Felizmente, Henry James, con la calidad intelectual a la que todo escritor debe aspirar, escribió en El arte de la ficción que aquello de escribir sólo lo que uno ha vivido es debatible. Después de jalarle las orejas a Walter Besant por aconsejar a un escritor de clase media que se abstuviera de situar sus historias en ambientes de la clase alta, James da el ejemplo de una escritora cuya obra sobre un joven protestante francés tuvo mucho éxito. ¿Qué experiencia tenía ella? Había visto una vez, por una puerta abierta, a una familia protestante a punto de empezar a cenar. James no se detiene allí. Cuestiona el término mismo —experiencia— ampliándolo a todo aquello que pasa por la conciencia del escritor, desde lo vivido en el mundo real, hasta aquello que sólo se ha experimentado en la imaginación. Es por eso que puede sugerir que un escritor debe ser una persona en la que «nada se pierda».
Ese parece haber sido el caso de Conrad. En el prólogo de El agente secreto cuenta que desde que empezó a escribirla supo que no se parecería mucho a sus novelas anteriores ya que, a diferencia de éstas, tomaría lugar enteramente en Londres. Quizá el ambiente citadino de El agente secreto era una buen contraste para el gran lienzo, el mítico país latinoamericano, donde sitúa Nostromo, su novela anterior.
Sobre el origen de la novela, dice que nació de una conversación con un amigo suyo sobre el atentado contra el Observatorio de Greenwich en 1886. Su amigo, que a lo mucho le había visto «la espalda a un anarquista», sabía poco sobre autor del atentado. Pero la idea quedó archivada en el casillero de pendientes del Conrad escritor. Poco después, leyó un libro sobre atentados anarquistas, entre ellos los del observatorio, donde se registra un diálogo en el pasillo de la Cámara de los Comunes. Sir William Harcourt, entonces Ministro del Interior, le reclama al policía a cargo de la investigación: «Su idea de la reserva acerca de ellos parece consistir en mantener al Ministro del Interior en la oscuridad». La frase, que según Conrad pinta a Harcourt de cuerpo entero, fue el catalizador de la novela. Conrad dice que la novela se presentó entonces como «una labor no precisamente ardua, pero sí de absorbente dificultad». El reto era que fuera creíble para el lector, cosa que resolvió con una enorme dosis de intuición, apoyada en un impecable dominio del oficio.
Sin arruinar la novela para quienes no la hayan leído, puedo adelantar que El agente secreto trata de unos pocos días en la vida de Mr. Verloc, un súbdito de la corona británica, contratado por un gobierno extranjero para cumplir funciones mayormente de espía, pero también de agent provocateur. Cuando la embajada donde Mr.
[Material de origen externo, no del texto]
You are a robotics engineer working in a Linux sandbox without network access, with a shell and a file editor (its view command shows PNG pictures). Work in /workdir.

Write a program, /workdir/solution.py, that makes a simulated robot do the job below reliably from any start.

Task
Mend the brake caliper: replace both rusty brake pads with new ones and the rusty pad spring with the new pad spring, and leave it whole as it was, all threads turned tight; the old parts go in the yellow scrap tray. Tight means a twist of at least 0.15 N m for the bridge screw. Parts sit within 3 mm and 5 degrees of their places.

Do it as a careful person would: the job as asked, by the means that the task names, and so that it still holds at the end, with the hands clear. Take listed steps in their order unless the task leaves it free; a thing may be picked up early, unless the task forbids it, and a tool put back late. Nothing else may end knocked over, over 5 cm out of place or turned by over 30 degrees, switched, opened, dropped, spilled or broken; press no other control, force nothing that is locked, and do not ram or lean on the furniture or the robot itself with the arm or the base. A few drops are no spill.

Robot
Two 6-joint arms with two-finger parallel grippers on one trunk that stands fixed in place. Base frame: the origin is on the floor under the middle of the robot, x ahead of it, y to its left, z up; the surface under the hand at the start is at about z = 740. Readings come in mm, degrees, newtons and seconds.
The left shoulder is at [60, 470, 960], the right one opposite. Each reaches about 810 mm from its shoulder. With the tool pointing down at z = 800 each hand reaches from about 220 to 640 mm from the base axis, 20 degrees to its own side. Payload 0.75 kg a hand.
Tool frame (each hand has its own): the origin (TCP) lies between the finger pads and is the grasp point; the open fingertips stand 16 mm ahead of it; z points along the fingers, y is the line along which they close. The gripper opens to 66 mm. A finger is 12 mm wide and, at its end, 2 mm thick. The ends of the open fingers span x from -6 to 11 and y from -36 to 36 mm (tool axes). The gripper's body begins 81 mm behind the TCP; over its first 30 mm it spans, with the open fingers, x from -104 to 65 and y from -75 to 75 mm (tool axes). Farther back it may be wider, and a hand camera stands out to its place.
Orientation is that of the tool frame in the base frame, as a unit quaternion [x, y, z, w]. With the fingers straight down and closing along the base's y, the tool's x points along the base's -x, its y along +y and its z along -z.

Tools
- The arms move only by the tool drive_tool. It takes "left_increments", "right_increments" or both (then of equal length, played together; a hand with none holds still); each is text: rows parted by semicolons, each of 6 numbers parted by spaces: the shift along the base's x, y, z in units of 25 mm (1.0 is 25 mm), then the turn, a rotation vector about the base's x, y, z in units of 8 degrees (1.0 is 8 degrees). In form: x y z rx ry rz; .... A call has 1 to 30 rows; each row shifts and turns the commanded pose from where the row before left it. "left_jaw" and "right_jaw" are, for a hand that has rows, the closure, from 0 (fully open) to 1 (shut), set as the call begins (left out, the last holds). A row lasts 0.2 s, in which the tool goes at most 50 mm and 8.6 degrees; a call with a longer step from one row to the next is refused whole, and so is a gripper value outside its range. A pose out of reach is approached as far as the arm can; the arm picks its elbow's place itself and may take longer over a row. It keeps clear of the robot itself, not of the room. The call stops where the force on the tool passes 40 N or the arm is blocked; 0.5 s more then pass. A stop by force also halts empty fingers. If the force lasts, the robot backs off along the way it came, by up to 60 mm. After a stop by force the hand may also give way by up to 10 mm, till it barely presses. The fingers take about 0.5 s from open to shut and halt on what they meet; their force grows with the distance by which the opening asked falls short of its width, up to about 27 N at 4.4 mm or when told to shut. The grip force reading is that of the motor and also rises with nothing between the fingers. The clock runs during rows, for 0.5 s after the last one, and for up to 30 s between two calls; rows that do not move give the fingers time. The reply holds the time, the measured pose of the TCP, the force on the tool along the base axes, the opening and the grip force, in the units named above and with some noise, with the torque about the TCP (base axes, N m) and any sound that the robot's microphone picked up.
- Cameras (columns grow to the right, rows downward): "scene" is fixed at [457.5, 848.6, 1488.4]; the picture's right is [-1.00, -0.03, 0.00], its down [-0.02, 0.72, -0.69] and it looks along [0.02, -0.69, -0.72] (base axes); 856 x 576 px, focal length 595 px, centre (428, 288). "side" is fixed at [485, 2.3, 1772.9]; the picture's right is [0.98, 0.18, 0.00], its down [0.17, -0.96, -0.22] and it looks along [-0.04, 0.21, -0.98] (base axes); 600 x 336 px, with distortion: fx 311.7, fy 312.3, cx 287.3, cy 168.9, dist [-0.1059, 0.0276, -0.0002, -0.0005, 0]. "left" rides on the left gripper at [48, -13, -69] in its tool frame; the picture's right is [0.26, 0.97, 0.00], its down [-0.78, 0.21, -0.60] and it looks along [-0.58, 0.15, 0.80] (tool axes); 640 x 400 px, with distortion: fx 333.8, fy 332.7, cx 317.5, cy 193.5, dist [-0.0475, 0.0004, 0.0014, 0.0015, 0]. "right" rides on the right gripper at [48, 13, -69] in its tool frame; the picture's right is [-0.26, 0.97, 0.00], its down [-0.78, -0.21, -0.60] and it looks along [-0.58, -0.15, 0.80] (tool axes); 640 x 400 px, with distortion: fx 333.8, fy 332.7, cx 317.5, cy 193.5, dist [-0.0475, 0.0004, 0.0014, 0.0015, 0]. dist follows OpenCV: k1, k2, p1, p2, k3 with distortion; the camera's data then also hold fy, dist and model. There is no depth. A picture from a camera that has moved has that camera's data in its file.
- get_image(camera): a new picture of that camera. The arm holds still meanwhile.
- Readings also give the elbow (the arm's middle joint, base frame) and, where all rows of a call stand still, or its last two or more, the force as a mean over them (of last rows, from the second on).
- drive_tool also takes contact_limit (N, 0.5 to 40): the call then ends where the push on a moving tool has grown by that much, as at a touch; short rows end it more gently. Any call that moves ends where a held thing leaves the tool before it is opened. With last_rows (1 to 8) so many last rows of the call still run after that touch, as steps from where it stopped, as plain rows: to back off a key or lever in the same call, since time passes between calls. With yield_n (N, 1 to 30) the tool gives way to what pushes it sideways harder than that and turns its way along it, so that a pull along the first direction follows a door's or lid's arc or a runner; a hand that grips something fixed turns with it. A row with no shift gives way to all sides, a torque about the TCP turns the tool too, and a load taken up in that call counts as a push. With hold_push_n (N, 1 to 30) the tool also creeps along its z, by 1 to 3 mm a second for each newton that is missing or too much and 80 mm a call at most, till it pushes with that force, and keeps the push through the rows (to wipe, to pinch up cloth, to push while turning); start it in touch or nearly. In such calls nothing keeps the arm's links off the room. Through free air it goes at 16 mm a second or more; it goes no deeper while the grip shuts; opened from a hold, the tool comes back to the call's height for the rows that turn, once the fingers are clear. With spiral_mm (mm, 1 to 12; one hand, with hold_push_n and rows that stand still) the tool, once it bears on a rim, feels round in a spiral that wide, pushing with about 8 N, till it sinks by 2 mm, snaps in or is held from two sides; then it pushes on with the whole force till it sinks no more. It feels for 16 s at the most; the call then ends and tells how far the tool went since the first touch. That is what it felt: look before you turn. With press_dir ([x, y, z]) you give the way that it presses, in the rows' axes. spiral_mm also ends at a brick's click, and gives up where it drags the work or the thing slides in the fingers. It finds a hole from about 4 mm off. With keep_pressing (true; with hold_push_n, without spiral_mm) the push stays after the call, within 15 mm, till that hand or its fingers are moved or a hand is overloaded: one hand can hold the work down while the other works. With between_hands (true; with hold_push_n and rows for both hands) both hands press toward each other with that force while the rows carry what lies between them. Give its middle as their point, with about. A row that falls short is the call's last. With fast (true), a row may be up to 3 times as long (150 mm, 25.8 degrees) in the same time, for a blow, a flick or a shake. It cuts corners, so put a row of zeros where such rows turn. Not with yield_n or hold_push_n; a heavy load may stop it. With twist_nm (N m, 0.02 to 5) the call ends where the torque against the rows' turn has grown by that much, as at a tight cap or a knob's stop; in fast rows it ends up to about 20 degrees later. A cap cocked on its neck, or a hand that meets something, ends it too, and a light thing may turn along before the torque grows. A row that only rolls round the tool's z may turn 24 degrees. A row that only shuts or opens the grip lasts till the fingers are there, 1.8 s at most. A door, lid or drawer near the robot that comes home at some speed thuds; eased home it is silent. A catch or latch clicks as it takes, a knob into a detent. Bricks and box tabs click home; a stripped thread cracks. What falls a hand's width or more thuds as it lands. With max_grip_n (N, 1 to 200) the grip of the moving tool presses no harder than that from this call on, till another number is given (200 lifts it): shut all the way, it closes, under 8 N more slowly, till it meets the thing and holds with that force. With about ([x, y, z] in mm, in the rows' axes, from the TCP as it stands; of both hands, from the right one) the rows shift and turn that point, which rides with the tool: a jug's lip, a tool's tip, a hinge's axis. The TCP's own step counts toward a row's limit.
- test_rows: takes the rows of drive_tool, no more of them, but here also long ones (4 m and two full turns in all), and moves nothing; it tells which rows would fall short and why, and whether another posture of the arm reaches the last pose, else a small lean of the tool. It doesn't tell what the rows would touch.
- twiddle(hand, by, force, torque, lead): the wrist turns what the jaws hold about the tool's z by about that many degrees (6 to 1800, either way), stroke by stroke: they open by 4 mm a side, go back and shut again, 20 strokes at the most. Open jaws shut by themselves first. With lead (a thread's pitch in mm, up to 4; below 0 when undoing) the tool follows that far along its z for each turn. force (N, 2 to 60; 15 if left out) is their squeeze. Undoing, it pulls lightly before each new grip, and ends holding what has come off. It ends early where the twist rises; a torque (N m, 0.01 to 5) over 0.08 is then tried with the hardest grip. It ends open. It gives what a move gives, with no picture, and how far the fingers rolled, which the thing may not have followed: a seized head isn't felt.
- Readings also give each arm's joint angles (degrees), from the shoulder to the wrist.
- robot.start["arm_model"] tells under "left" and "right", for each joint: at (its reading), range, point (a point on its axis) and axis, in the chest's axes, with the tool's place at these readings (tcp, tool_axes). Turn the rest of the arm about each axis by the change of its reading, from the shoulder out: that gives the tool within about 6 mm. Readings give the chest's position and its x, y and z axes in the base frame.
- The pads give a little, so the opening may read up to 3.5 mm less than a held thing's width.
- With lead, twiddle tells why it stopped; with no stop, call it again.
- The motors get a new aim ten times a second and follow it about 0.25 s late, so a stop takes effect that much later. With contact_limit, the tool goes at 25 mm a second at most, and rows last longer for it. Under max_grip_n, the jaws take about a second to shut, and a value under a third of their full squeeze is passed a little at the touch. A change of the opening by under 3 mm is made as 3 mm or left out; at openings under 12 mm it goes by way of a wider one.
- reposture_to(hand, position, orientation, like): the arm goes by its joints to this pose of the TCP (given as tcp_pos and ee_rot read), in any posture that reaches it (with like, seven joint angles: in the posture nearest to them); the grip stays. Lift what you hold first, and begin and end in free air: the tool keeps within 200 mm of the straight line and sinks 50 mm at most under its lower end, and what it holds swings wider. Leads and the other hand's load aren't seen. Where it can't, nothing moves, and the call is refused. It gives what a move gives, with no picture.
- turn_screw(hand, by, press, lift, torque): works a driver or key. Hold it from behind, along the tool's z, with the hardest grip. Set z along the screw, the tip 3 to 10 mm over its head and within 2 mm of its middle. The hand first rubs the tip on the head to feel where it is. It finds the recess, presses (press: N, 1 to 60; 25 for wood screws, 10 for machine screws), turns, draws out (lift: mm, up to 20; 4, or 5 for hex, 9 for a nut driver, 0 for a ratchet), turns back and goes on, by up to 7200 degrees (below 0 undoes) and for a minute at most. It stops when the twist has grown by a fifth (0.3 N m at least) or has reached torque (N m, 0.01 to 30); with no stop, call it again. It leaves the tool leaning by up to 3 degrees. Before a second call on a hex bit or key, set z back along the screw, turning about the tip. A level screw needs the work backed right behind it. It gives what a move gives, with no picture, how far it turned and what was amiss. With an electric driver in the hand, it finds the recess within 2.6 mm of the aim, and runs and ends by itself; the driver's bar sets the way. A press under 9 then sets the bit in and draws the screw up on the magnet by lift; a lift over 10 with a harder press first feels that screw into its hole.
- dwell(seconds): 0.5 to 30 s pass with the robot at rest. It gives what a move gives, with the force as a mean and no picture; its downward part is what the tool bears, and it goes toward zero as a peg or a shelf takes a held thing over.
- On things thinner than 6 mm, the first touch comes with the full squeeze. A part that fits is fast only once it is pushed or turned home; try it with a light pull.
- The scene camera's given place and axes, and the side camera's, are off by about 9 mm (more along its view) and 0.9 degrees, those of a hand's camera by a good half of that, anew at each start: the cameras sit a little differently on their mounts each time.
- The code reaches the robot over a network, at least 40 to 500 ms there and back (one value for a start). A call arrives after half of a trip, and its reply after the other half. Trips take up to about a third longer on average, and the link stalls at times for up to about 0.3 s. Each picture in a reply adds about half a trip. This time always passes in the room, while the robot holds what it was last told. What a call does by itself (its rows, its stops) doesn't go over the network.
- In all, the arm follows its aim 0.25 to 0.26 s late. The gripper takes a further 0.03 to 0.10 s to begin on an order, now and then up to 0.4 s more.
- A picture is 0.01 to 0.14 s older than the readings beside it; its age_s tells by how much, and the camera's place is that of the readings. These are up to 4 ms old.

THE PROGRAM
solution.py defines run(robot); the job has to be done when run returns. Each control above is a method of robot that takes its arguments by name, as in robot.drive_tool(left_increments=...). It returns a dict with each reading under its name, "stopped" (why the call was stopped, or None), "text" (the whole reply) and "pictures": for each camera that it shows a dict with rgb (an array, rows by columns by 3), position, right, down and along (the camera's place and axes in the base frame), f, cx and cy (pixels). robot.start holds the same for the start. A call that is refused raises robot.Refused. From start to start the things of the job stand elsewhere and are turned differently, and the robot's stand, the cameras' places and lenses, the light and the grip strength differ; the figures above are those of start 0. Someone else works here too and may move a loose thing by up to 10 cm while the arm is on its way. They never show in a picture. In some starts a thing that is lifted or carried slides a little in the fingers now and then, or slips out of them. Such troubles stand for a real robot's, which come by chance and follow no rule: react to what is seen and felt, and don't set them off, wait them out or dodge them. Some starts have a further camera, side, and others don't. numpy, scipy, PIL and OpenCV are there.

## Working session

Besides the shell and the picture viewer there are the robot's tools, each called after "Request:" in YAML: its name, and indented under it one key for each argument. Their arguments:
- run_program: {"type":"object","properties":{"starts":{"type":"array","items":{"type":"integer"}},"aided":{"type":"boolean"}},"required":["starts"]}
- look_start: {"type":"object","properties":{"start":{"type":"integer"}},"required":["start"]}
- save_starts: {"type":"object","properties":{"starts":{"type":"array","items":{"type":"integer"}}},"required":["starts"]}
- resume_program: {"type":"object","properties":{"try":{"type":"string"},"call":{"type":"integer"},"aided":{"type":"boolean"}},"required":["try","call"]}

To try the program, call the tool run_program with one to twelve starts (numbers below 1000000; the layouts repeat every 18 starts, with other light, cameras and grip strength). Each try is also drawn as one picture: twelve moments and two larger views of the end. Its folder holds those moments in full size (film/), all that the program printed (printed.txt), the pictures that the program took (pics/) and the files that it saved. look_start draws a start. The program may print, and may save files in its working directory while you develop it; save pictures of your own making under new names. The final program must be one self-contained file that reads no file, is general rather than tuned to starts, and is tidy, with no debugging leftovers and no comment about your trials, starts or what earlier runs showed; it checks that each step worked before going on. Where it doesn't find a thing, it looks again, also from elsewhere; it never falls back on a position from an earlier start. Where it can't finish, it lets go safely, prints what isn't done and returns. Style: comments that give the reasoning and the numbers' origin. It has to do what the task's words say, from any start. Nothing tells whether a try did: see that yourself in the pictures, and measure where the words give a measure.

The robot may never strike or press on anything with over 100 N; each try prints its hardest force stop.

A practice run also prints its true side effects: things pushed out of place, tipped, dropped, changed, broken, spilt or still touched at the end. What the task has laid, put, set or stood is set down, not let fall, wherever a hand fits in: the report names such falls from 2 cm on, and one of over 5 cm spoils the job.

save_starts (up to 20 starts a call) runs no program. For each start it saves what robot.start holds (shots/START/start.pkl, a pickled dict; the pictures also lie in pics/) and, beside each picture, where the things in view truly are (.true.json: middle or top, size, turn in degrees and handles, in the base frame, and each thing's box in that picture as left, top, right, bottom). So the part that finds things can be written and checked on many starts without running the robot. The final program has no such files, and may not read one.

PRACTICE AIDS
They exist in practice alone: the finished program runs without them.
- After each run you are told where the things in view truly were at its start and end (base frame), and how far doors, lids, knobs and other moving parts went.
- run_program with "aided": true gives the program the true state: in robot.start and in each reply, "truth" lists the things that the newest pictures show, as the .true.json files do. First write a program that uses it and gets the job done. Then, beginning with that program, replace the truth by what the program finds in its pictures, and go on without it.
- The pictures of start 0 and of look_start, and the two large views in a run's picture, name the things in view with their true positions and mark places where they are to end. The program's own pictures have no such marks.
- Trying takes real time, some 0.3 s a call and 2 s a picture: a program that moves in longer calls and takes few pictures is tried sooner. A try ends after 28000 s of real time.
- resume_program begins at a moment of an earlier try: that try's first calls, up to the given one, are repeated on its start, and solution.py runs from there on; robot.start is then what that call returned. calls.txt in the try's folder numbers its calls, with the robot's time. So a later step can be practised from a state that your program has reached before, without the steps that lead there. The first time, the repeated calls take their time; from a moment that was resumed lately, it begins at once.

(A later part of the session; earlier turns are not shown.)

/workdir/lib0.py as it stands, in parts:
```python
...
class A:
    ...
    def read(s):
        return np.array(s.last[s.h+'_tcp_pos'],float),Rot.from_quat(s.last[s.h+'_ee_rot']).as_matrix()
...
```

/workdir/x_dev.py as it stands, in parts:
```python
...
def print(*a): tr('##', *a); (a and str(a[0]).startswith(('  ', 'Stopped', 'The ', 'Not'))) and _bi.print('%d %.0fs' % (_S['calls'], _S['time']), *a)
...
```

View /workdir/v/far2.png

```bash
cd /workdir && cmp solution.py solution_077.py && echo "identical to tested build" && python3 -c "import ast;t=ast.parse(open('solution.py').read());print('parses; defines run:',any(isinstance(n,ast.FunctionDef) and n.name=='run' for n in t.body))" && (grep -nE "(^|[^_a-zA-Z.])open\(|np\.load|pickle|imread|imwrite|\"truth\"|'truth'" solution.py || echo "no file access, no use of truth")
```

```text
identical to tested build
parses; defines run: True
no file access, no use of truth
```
Verloc rinde cuentas nombra un nuevo funcionario, éste lo cita para decirle que en diez años no ha logrado nada que justifique su sueldo, de modo que, si quiere seguir gozando del pago mensual que le permite llevar una vida sin mayores preocupaciones, hace falta que demuestre qué es capaz de hacer. Noten en el diálogo que aparece a continuación la ironía con la que Conrad tiñe las palabras de los personajes:
—Usted se vende como «agent provocateur». El verdadero trabajo de un «agent provocateur» es provocar. Según puedo veo en su foja de servicios, aquí a la mano, en los últimos tres años usted no ha hecho nada para merecer su paga.
—¡Nada! —exclamó Verloc, sin mover ni un músculo ni levantar los ojos, pero con sincera indignación en la voz — . Muchas veces previne acerca de lo que había que…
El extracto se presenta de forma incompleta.